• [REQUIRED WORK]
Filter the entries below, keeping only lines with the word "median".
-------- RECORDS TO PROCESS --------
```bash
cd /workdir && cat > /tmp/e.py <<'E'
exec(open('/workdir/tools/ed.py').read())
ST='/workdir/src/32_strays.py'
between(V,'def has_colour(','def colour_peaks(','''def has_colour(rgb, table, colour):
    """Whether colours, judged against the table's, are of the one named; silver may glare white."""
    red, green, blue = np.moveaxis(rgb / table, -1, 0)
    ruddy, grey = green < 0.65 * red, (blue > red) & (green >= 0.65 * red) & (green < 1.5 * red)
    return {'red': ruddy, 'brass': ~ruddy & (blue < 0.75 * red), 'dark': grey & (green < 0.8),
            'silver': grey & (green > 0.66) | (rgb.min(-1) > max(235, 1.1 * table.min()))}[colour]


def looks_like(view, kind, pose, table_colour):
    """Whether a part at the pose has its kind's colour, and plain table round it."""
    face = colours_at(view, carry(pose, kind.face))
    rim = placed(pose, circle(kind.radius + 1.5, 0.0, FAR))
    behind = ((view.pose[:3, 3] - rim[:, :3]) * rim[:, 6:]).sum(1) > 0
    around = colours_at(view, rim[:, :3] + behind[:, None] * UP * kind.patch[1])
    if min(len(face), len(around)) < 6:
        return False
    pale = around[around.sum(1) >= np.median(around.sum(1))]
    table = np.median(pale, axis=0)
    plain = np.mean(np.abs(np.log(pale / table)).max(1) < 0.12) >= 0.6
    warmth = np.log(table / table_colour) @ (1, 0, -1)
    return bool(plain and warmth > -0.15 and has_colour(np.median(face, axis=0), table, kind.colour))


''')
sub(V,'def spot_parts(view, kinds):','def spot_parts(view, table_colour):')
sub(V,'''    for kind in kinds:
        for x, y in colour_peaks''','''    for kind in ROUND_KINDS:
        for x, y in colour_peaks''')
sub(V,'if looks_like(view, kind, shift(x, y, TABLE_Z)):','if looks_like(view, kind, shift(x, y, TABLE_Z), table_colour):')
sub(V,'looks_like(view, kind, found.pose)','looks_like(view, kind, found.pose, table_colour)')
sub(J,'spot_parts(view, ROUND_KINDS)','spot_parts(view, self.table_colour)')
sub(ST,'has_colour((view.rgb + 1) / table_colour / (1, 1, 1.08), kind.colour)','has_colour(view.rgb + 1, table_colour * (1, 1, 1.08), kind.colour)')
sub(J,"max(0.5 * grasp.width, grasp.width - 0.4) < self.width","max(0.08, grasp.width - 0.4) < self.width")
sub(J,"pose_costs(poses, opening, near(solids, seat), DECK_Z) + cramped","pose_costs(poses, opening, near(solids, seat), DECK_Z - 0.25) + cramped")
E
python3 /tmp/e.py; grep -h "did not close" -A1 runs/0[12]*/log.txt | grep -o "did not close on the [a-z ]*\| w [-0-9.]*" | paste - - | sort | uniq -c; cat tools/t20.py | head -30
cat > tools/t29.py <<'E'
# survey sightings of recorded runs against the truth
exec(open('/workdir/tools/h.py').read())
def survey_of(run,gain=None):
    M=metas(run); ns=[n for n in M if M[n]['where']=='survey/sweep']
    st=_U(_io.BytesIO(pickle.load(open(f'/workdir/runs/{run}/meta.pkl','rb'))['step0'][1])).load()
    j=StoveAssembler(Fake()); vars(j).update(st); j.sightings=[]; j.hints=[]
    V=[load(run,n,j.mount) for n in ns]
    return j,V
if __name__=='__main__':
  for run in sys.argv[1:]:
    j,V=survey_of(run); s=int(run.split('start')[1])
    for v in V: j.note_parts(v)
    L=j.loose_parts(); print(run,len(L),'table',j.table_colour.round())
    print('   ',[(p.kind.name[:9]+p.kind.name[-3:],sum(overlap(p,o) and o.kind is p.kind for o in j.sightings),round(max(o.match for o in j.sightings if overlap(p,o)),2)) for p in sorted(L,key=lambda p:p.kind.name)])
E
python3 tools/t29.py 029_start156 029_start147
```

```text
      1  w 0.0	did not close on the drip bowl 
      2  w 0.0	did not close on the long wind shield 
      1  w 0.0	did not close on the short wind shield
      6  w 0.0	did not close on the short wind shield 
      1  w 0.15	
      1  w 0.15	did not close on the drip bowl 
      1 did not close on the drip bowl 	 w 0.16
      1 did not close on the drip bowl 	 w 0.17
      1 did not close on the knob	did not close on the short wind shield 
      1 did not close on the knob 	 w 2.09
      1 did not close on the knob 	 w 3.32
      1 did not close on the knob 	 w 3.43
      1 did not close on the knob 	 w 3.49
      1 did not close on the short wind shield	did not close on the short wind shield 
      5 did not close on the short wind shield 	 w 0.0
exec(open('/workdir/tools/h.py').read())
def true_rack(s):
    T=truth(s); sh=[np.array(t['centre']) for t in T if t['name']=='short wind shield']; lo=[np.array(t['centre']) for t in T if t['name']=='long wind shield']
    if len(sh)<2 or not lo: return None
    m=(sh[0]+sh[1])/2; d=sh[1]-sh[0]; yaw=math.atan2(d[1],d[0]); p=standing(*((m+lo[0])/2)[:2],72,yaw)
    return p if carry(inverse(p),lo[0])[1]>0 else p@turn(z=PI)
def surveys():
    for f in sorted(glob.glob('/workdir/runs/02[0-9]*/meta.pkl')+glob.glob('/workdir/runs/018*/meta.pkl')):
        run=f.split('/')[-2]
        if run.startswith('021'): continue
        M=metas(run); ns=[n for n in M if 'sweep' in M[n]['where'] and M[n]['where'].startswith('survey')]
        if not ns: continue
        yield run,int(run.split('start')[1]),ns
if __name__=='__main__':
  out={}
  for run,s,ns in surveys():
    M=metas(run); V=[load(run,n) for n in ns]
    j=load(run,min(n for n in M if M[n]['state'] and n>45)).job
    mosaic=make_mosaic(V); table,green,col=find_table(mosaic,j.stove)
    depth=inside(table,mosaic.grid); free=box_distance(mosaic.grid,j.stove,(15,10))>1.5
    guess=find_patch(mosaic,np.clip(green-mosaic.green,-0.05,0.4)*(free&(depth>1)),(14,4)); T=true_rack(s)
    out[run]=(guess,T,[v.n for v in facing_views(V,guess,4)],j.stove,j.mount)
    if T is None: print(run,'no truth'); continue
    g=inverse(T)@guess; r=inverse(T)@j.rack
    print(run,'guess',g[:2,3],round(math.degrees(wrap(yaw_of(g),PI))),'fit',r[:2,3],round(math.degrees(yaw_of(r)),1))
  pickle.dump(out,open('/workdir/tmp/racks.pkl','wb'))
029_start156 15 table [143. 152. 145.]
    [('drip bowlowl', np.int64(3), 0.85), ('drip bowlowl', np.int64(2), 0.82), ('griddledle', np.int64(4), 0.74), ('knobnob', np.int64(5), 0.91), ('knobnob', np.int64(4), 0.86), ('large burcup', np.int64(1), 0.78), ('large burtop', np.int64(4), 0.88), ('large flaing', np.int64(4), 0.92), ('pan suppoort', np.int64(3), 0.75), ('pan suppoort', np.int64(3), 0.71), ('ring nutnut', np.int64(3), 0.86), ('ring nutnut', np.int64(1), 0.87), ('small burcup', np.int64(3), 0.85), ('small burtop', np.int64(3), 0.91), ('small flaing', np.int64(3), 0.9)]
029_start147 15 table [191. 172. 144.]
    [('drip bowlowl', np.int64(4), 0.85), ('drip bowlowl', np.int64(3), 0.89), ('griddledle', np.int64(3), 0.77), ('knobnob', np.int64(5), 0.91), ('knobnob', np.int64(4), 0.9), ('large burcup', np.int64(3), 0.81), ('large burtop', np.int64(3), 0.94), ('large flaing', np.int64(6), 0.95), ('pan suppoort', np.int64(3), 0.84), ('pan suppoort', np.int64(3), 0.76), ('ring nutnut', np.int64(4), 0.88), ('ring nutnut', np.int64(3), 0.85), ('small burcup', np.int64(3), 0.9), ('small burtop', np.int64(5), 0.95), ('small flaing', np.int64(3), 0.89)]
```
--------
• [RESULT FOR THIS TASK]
    pale = around[around.sum(1) >= np.median(around.sum(1))]
    table = np.median(pale, axis=0)
    return bool(plain and warmth > -0.15 and has_colour(np.median(face, axis=0), table, kind.colour))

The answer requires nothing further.